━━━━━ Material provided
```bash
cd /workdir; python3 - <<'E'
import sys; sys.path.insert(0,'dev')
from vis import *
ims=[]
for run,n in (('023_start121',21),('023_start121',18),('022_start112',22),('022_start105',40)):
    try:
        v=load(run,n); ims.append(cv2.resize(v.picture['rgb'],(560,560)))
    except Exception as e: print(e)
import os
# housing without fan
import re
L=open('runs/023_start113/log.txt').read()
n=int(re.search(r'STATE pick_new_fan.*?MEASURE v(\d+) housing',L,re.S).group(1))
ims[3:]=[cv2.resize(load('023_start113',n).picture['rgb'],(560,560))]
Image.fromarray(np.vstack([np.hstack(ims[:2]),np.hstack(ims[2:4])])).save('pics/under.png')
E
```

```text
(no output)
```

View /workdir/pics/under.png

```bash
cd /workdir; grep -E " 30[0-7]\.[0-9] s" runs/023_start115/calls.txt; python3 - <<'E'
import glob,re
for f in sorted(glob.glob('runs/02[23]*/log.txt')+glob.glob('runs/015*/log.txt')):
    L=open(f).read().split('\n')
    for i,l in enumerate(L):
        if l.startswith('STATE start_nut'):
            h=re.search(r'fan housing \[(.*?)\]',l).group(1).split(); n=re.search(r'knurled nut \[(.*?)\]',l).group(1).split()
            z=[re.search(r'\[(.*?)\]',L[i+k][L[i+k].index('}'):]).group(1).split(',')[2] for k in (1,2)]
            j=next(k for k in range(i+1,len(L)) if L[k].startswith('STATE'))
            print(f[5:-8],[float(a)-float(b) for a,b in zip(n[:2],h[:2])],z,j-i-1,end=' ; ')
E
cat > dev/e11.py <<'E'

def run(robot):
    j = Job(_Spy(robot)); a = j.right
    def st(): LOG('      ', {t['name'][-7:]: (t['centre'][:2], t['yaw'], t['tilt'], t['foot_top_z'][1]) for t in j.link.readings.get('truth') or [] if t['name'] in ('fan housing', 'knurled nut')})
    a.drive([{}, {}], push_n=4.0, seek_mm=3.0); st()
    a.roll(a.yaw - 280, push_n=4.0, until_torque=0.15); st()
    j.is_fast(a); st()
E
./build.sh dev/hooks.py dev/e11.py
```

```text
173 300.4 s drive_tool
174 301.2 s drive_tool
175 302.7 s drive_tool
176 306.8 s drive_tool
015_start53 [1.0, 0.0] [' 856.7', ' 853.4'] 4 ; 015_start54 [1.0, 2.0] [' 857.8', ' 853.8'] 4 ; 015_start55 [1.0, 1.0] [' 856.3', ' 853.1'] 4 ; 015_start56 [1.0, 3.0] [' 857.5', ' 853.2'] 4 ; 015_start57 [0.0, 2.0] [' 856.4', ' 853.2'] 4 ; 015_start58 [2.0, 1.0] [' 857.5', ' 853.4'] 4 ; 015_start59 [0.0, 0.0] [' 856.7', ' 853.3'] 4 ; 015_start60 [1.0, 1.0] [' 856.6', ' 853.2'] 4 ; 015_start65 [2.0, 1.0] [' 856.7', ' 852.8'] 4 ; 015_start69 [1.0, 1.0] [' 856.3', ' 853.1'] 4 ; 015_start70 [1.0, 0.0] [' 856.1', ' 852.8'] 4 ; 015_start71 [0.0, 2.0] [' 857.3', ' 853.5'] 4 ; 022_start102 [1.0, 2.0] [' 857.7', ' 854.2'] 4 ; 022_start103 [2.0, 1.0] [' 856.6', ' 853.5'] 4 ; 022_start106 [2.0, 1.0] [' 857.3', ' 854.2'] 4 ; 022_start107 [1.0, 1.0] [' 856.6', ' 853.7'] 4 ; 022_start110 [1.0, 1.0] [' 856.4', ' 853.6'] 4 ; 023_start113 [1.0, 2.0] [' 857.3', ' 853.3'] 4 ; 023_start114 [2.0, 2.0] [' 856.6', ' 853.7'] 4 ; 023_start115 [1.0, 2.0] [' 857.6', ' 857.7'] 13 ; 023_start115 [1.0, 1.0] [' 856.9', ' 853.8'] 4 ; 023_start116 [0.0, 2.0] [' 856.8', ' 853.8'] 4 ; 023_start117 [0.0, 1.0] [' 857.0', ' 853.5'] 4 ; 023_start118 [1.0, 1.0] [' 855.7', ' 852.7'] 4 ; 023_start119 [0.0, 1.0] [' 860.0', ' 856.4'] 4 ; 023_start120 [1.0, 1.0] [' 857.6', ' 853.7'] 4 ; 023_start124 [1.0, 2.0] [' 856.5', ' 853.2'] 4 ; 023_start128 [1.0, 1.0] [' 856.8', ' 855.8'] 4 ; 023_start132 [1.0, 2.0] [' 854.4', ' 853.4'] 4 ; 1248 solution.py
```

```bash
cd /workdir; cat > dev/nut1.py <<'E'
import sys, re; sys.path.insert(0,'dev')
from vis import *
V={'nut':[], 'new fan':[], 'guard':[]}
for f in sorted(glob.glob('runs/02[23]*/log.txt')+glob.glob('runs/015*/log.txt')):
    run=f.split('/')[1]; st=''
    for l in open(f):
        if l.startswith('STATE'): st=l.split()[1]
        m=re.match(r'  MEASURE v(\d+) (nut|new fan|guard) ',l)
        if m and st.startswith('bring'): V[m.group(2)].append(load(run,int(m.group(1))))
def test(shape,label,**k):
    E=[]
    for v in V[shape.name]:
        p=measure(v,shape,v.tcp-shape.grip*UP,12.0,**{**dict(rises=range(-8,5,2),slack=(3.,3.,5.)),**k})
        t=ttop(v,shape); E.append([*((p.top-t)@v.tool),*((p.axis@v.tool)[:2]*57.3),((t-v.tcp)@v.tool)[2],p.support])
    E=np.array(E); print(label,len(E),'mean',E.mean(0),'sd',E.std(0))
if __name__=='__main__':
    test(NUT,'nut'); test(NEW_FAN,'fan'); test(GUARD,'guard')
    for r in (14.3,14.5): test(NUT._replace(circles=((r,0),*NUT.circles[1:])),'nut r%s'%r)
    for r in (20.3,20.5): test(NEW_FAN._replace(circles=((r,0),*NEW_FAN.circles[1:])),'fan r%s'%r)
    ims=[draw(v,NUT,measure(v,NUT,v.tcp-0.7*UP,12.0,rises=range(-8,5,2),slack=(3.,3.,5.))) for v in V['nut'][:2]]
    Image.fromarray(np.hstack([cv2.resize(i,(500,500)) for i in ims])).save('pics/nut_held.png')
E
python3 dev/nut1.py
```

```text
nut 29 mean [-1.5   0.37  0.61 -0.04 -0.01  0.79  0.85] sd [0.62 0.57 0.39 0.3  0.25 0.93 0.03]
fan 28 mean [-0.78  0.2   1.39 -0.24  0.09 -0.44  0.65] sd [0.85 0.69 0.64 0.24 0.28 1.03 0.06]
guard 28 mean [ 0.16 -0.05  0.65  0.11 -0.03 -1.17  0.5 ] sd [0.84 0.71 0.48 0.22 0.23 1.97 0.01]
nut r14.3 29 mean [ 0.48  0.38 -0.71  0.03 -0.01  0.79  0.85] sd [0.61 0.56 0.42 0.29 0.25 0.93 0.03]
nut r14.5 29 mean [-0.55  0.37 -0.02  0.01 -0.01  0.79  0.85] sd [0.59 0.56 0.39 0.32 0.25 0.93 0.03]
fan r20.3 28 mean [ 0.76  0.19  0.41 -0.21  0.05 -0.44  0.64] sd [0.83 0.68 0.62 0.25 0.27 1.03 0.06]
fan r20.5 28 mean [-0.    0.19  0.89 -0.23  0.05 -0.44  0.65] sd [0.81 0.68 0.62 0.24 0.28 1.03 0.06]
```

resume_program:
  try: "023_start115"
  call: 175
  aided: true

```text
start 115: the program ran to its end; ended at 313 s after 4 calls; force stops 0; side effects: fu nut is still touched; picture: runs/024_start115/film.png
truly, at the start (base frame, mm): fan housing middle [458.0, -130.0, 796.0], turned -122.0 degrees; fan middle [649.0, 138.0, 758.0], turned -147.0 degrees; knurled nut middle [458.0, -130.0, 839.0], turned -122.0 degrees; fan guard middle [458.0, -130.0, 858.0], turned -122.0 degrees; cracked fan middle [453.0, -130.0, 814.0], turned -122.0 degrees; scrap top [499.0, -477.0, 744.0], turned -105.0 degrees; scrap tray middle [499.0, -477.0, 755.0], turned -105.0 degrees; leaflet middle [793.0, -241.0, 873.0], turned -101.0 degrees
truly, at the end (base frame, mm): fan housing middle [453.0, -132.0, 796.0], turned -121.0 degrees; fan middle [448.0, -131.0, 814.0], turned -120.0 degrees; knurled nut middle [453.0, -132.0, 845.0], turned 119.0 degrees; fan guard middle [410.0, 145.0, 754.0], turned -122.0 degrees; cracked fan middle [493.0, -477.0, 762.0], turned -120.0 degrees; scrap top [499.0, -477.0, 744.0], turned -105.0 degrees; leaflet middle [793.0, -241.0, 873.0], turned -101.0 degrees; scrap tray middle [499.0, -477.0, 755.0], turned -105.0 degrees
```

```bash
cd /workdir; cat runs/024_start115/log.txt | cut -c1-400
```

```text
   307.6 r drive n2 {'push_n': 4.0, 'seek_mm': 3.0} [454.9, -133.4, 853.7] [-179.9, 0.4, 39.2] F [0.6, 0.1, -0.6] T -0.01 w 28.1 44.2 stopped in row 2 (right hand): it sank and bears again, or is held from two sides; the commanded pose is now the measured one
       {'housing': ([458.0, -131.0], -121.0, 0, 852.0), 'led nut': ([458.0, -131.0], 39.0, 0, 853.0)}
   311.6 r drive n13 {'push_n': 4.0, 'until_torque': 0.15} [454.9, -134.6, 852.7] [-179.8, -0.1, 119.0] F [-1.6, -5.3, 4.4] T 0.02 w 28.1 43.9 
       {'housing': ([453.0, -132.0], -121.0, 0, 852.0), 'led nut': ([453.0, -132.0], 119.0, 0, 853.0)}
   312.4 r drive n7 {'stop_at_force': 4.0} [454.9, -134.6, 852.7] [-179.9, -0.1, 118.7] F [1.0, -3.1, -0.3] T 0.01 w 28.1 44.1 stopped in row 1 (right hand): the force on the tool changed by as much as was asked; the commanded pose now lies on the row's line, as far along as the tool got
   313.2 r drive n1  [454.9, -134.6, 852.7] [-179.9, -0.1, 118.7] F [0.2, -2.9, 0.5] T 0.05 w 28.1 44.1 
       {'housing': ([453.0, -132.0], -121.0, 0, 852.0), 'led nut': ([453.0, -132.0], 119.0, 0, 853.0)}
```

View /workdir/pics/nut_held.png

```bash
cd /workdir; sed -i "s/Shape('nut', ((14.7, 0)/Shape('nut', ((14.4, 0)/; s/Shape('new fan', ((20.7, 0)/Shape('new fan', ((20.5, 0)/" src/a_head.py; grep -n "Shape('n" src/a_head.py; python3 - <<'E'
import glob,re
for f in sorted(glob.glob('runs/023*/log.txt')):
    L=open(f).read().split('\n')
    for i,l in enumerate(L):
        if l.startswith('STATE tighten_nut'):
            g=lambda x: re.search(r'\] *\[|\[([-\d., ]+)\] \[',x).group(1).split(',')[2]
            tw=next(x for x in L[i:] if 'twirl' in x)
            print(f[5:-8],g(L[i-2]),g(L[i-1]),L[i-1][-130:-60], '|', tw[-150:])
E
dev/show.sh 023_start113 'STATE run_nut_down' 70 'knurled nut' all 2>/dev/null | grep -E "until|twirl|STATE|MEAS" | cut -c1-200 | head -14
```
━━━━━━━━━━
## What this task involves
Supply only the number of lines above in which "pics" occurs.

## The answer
4